Nach 2001 folgten in dem Genre zwei Episoden von ->Black&White, in dem Spieler sich mit einer göttlichen Hand in die Spielwelt einmischten. Dabei begleitete den Spielgott eine übermenschlich große Kreatur, die erzogen werden musste – z.B. spricht es sich schnell herum, wenn dieses Wesen gern Gläubige frühstückte. Doch konnte man auch als böser Gott erfolgreich sein, nährte sich dann nicht von Zuneigung wie sein guter Gegenpart, sondern von der Angst der Untertanen. War es auch ein faszinierendes Spiel, so war Black&White jedoch besonders wegen des störrischen Riesen-Tamagochis entweder verhasst oder geliebt. Seither ist in dem Genre nichts mehr geschehen, wenn man nicht die Evolutions-Simulation ->Spore mit in das Genre der Göttersimulationen zählen will. Dafür sind jedoch nach KEIMLINGs Meinung viel zu viele Elemente aus der Echtzeit-Strategie enthalten.


Später schlugen sich Spielergötter in Black&White mit klotzigen Gläubigen und störrischen Riesen-Kreaturen herum

Es ist also ein erfreuliches Ereignis, wenn sich ein Entwickler wieder dieses Genres annimmt und den Göttern auch noch eine derartige Grafik-Qualität mit komfortablen Tools anbietet. Wenn auch diese technischen Spielereien sicherlich den Kern des Spielerlebnisses ausmachen dürften, so soll „From Dust“ auch Geschichten erzählen. So dienen die Ureinwohner nicht nur als Staffage, sondern sind vor Naturkatastrophen zu bewahren. Über die erste Mission ist bekannt, dass ein Schamane um Hilfe bittet, sein Dorf vor einem Tsunami zu bewahren. Ihn kann der Spielergott nicht selbst steuern. Nur mit Hilfe der Geländeformung kann er ihn zu einem Altar leiten und die Katastrophe abwehren. Dafür entlohnen die Gläubigen ihren Beschützer mit der Fähigkeit Wasser zu Eis zu erstarren.

Ob es bei dem Spielprinzip jedoch zu einer abendfüllenden Unterhaltung kommt, darf bezweifelt werden. Bislang beabsichtige Ubisoft – so die Gamestar in einem ->Bericht über „From Dust“ von der Games Developers Conference – das Spiel lediglich per Download-Distribution zu vertreiben: via Steam-Plattform von Valve für PC, in der XBoxLive Arcade und dem Playstation Store. KEIMLING teilt die Einschätzung, dass es sich damit eher um ein kleines Projekt handeln wird. Ubisoft macht auf diese Weise sicherlich keinen AAA-Titel daraus. Dies ist eine sehr bedauerliche Entscheidung, wird bei entsprechendem Erfolg vermutlich aber überdacht. Man würde sich jedoch wünschen, dass Ubisoft von vornherein den Titel größer aufzieht, damit nicht nur durch die bloße Beschränkung auf Online-Stores bereits schlechte Absatzzahlen produziert werden. Dies birgt die Gefahr, dass zukünftige Projekte mit dem Hinweis auf mäßigen Download-Absatz bei „From Dust“ bereits im Keim erstickt werden.

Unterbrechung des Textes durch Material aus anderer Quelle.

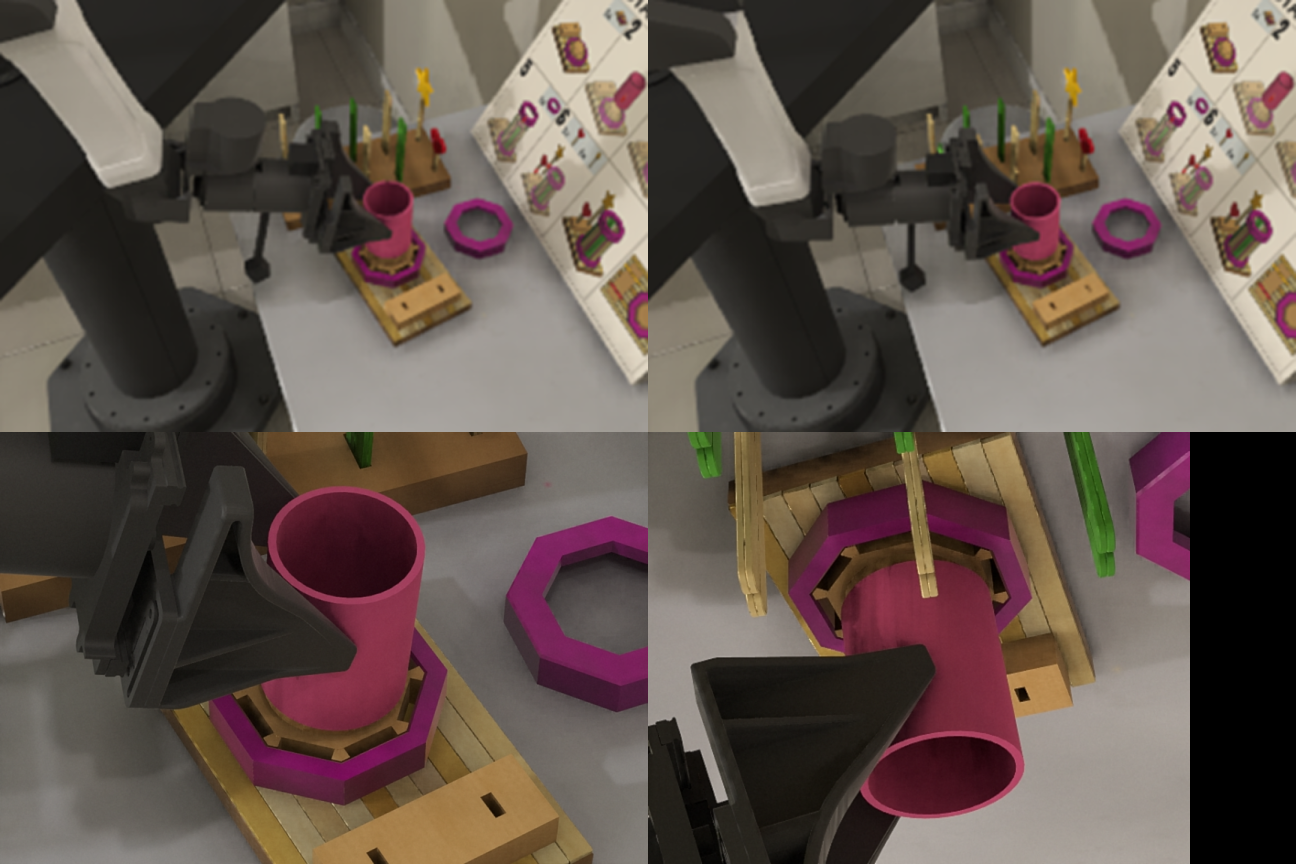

Entscheidend für die Aufnahme durch KEIMLING als Artikel in diesen Blog ist jedoch, dass in diesem Spielprinzip – zumindest in seinen Sandbox-Anteilen – sehr viel Lernenswertes über die Welt verborgen liegt. In dieser physikalisch erstaunlich korrekten Lernumgebung können Eltern mit ihren Kindern spielerisch elementare Funktionsweisen der Elemente ergründen oder Lehrer ihren Grundschülern Vulkanismus und Erosion näher bringen. Ältere Schüler mögen hingegen auch über den narrativen Anteil durch die untertänigen Gläubigen über Fragen zu Moral und Naturreligion zu kniffligen philosophischen Diskussionen angeregt werden. Und dies alles steckt auch noch in einer technisch herausragenden Verpackung – großartig!

Zumal die Spielprinzipien schon mehrfach erfolgreich erprobt wurden, dürften auch heutige Kinder und Jugendliche dafür zu begeistern sein.  „God Games“ bleiben Garanten für schlaflose Nächte bis zum Morgengrauen – bis zum „Dawn“. Wenn man dabei auch noch etwas lernt, umso besser.